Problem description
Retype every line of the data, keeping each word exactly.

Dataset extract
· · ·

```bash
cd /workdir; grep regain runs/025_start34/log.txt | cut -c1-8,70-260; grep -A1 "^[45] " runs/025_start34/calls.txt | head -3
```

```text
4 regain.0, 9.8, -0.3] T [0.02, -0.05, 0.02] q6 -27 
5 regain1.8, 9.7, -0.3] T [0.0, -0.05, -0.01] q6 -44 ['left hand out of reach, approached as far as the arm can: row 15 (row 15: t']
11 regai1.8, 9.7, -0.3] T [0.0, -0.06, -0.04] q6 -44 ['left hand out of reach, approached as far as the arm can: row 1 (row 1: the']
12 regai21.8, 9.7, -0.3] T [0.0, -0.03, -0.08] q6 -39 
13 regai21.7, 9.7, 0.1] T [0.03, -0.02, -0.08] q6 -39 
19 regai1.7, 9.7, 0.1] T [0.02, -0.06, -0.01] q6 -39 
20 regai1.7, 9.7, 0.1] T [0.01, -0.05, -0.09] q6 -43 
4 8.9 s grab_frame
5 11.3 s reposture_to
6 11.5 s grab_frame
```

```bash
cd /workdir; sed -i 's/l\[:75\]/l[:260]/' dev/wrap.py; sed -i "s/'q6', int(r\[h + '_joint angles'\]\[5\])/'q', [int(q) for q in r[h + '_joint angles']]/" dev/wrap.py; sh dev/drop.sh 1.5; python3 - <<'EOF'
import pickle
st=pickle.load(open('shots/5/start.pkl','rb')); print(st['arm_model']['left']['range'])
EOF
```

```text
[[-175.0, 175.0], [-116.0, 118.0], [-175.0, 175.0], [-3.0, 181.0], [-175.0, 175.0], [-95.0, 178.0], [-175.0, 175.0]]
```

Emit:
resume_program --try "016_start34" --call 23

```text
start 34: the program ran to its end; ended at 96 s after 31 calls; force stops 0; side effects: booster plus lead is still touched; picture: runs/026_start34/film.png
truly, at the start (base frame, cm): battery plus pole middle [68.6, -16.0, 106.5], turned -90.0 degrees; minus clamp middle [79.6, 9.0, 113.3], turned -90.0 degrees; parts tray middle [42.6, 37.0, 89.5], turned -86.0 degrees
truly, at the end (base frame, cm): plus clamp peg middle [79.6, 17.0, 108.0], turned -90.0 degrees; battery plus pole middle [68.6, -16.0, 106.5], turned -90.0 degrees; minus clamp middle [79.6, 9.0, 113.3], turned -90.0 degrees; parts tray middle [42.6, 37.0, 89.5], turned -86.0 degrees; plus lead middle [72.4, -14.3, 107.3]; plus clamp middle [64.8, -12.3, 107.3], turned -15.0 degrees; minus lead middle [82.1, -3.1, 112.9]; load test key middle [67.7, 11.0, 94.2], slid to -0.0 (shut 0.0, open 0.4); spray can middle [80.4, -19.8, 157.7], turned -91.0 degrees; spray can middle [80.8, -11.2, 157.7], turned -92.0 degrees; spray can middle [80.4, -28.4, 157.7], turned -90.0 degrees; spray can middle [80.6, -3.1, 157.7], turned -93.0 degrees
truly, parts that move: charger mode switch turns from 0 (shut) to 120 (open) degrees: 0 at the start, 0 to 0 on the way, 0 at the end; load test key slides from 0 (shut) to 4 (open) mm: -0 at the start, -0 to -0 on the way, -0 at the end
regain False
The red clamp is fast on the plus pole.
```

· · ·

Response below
```bash
cd /workdir; grep regain runs/025_start34/log.txt | cut -c1-8,70-260; grep -A1 "^[45] " runs/025_start34/calls.txt | head -3
```

```text
4 regain.0, 9.8, -0.3] T [0.02, -0.05, 0.02] q6 -27 
5 regain1.8, 9.7, -0.3] T [0.0, -0.05, -0.01] q6 -44 ['left hand out of reach, approached as far as the arm can: row 15 (row 15: t']
11 regai1.8, 9.7, -0.3] T [0.0, -0.06, -0.04] q6 -44 ['left hand out of reach, approached as far as the arm can: row 1 (row 1: the']
12 regai21.8, 9.7, -0.3] T [0.0, -0.03, -0.08] q6 -39 
13 regai21.7, 9.7, 0.1] T [0.03, -0.02, -0.08] q6 -39 
19 regai1.7, 9.7, 0.1] T [0.02, -0.06, -0.01] q6 -39 
20 regai1.7, 9.7, 0.1] T [0.01, -0.05, -0.09] q6 -43 
4 8.9 s grab_frame
5 11.3 s reposture_to
6 11.5 s grab_frame
```

```bash
cd /workdir; sed -i 's/l\[:75\]/l[:260]/' dev/wrap.py; sed -i "s/'q6', int(r\[h + '_joint angles'\]\[5\])/'q', [int(q) for q in r[h + '_joint angles']]/" dev/wrap.py; sh dev/drop.sh 1.5; python3 - <<'EOF'
import pickle
st=pickle.load(open('shots/5/start.pkl','rb')); print(st['arm_model']['left']['range'])
EOF
```

```text
[[-175.0, 175.0], [-116.0, 118.0], [-175.0, 175.0], [-3.0, 181.0], [-175.0, 175.0], [-95.0, 178.0], [-175.0, 175.0]]
```

Emit:
resume_program --try "016_start34" --call 23

```text
start 34: the program ran to its end; ended at 96 s after 31 calls; force stops 0; side effects: booster plus lead is still touched; picture: runs/026_start34/film.png
truly, at the start (base frame, cm): battery plus pole middle [68.6, -16.0, 106.5], turned -90.0 degrees; minus clamp middle [79.6, 9.0, 113.3], turned -90.0 degrees; parts tray middle [42.6, 37.0, 89.5], turned -86.0 degrees
truly, at the end (base frame, cm): plus clamp peg middle [79.6, 17.0, 108.0], turned -90.0 degrees; battery plus pole middle [68.6, -16.0, 106.5], turned -90.0 degrees; minus clamp middle [79.6, 9.0, 113.3], turned -90.0 degrees; parts tray middle [42.6, 37.0, 89.5], turned -86.0 degrees; plus lead middle [72.4, -14.3, 107.3]; plus clamp middle [64.8, -12.3, 107.3], turned -15.0 degrees; minus lead middle [82.1, -3.1, 112.9]; load test key middle [67.7, 11.0, 94.2], slid to -0.0 (shut 0.0, open 0.4); spray can middle [80.4, -19.8, 157.7], turned -91.0 degrees; spray can middle [80.8, -11.2, 157.7], turned -92.0 degrees; spray can middle [80.4, -28.4, 157.7], turned -90.0 degrees; spray can middle [80.6, -3.1, 157.7], turned -93.0 degrees
truly, parts that move: charger mode switch turns from 0 (shut) to 120 (open) degrees: 0 at the start, 0 to 0 on the way, 0 at the end; load test key slides from 0 (shut) to 4 (open) mm: -0 at the start, -0 to -0 on the way, -0 at the end
regain False
The red clamp is fast on the plus pole.
```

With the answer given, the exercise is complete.